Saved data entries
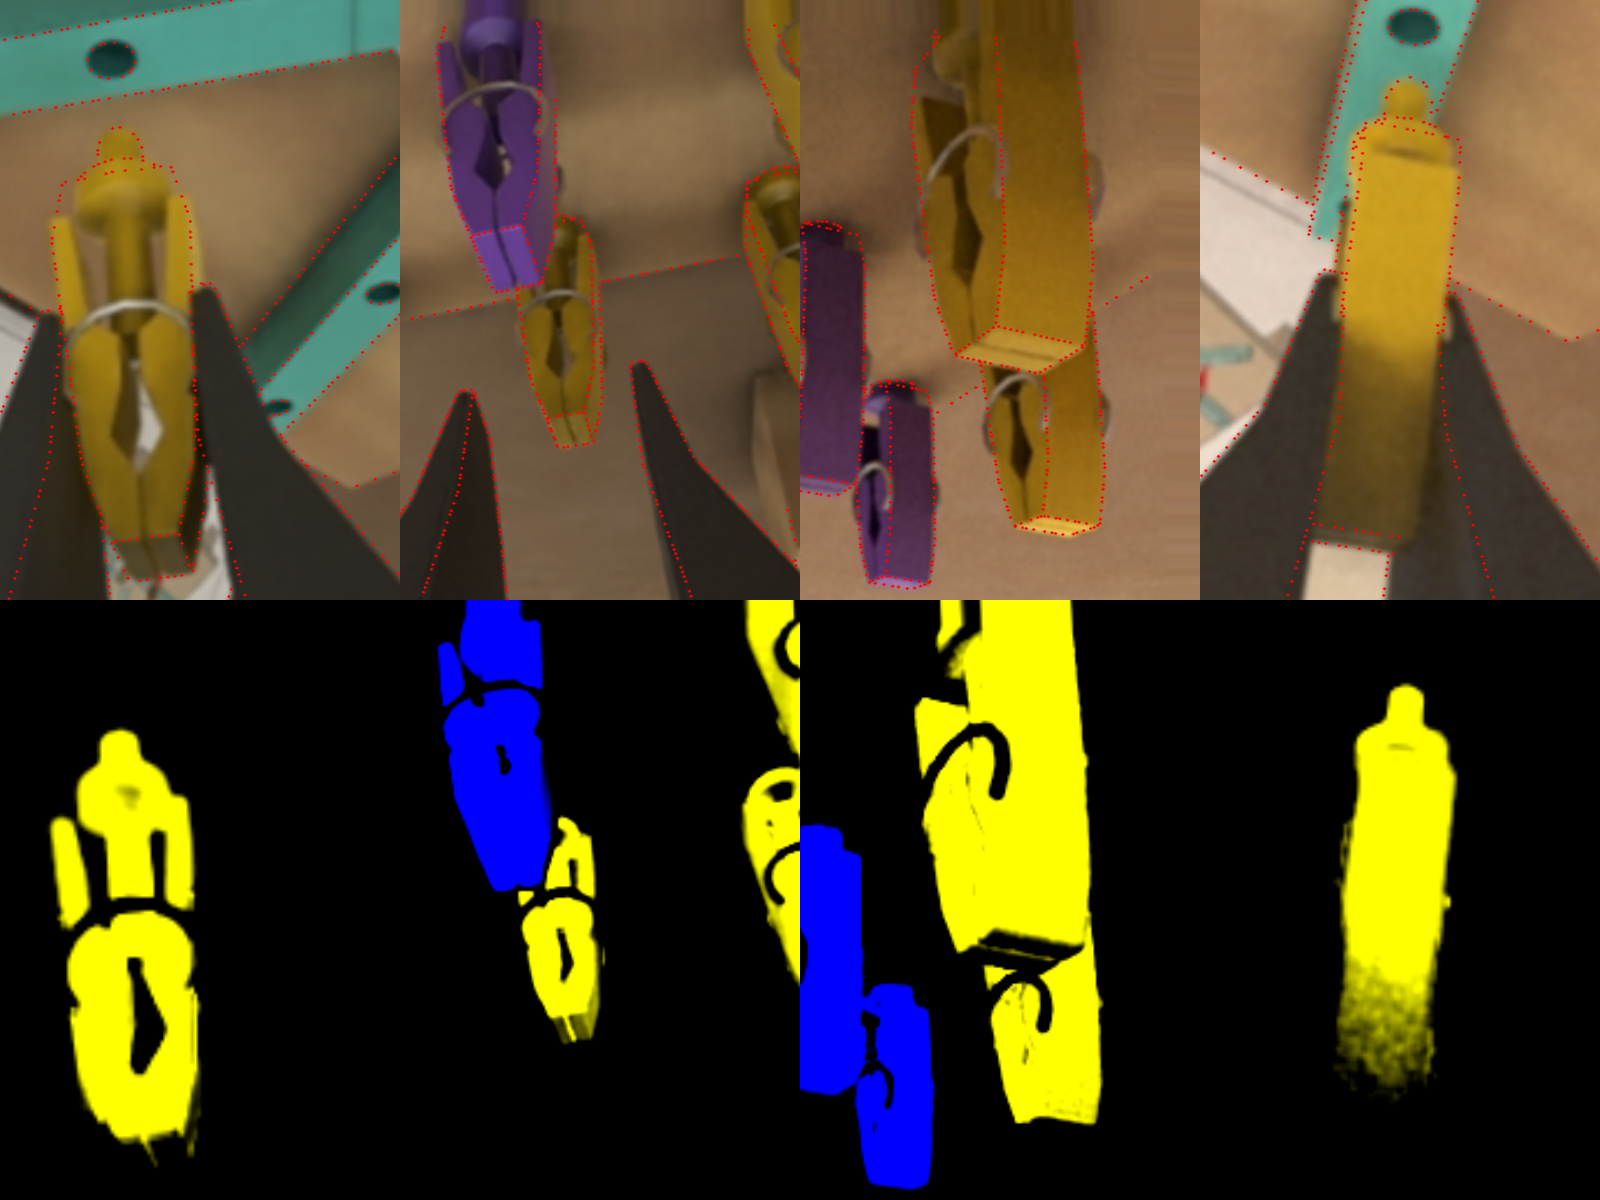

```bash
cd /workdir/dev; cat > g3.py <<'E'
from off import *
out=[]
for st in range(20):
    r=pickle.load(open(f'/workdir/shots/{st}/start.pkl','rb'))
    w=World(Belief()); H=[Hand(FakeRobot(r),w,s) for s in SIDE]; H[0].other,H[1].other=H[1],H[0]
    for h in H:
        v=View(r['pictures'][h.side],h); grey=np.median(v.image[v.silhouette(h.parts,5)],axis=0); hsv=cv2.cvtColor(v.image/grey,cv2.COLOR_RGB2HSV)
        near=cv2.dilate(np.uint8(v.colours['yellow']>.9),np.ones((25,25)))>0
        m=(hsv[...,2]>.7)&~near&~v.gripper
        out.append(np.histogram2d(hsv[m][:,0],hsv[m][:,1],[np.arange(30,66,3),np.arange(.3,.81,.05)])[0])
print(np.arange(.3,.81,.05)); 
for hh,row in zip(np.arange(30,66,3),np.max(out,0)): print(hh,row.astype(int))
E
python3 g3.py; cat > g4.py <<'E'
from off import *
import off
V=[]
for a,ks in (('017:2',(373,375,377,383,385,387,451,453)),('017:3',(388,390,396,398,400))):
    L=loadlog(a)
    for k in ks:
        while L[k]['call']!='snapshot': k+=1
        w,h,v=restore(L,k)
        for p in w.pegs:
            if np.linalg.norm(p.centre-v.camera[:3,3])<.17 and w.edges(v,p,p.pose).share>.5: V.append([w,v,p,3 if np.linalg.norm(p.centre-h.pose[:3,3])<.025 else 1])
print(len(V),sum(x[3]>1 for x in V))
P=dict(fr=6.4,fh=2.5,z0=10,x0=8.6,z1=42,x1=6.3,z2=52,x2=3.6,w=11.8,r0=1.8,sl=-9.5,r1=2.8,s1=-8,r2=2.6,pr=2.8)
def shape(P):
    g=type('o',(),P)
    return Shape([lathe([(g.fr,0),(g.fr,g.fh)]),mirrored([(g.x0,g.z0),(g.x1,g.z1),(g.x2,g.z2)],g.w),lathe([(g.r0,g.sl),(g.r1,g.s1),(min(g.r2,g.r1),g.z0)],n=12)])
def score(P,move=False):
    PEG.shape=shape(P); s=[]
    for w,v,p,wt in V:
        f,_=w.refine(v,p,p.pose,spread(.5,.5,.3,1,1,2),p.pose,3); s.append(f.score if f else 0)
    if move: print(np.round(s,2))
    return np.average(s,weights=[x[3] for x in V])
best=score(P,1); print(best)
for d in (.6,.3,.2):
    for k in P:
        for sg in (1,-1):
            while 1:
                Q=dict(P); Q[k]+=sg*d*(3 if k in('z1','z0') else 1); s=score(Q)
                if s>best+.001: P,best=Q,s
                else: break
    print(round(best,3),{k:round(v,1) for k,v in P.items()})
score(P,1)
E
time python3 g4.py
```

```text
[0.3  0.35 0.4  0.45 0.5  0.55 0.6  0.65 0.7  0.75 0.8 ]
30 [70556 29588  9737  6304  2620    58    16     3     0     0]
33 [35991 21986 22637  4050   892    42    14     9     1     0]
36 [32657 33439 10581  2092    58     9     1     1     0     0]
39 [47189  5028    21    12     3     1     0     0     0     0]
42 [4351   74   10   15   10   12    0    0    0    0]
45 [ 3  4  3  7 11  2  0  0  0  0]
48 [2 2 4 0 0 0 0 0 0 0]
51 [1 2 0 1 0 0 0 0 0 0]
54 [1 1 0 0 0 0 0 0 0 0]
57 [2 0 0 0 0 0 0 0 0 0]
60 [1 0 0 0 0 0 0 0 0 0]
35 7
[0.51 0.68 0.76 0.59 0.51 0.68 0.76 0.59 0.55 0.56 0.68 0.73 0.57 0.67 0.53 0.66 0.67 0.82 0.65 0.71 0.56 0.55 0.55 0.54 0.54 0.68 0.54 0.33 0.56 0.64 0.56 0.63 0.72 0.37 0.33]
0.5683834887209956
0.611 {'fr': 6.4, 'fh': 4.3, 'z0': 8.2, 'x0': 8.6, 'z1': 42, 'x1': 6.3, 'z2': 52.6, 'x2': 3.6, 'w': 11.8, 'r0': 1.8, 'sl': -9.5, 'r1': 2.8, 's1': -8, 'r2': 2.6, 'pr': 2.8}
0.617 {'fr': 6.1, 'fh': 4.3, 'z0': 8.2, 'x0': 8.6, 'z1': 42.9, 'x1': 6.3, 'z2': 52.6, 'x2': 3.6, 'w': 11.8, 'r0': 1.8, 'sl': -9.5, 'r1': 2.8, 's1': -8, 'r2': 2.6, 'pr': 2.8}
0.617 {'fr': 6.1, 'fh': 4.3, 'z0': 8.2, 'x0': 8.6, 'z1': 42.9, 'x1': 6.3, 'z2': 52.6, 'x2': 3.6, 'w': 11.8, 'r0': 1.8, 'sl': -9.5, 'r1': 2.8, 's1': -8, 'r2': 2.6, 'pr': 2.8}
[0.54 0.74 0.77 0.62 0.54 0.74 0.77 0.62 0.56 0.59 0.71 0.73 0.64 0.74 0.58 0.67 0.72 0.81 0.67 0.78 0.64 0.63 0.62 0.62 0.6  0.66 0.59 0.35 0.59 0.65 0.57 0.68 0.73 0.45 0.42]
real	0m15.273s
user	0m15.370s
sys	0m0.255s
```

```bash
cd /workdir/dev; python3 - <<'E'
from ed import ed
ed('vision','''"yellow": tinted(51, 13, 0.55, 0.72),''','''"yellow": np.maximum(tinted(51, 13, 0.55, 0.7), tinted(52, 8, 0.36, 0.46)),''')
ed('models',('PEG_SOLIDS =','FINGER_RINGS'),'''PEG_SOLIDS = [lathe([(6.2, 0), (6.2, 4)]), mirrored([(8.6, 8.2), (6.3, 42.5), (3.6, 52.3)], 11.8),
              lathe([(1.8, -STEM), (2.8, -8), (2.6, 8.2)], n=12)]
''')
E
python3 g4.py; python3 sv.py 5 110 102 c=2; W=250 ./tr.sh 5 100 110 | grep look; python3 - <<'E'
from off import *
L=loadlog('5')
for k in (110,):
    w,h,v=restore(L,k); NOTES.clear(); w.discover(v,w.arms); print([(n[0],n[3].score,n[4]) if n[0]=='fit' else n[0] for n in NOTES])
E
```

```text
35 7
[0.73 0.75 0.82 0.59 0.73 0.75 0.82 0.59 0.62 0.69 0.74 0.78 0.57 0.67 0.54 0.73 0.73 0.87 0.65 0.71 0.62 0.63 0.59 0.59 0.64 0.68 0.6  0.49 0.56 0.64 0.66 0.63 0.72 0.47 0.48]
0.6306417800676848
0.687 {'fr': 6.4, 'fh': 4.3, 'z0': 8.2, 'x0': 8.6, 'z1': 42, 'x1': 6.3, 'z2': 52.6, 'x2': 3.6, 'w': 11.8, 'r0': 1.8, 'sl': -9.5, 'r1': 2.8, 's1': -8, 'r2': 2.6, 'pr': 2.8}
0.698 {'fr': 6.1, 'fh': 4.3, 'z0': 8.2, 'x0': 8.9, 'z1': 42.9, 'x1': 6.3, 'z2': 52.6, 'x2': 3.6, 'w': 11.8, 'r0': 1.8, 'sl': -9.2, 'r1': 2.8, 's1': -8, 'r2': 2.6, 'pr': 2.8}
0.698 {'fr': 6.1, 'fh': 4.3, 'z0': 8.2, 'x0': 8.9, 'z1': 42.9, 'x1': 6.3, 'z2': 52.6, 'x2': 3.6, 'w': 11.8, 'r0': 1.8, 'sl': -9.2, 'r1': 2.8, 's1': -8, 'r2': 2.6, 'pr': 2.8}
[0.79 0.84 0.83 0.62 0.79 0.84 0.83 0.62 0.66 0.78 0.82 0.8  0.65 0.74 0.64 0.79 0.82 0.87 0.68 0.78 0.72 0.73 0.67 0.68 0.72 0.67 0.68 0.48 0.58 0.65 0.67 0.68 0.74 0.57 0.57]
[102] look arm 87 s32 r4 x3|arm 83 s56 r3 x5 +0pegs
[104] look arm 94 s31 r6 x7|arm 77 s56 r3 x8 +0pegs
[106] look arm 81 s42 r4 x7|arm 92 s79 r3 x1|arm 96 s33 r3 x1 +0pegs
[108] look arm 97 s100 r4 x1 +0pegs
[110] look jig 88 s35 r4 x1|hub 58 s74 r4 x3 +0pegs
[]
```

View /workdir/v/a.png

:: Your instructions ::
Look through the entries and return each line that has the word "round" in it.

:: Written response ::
    if move: print(np.round(s,2))
    print(round(best,3),{k:round(v,1) for k,v in P.items()})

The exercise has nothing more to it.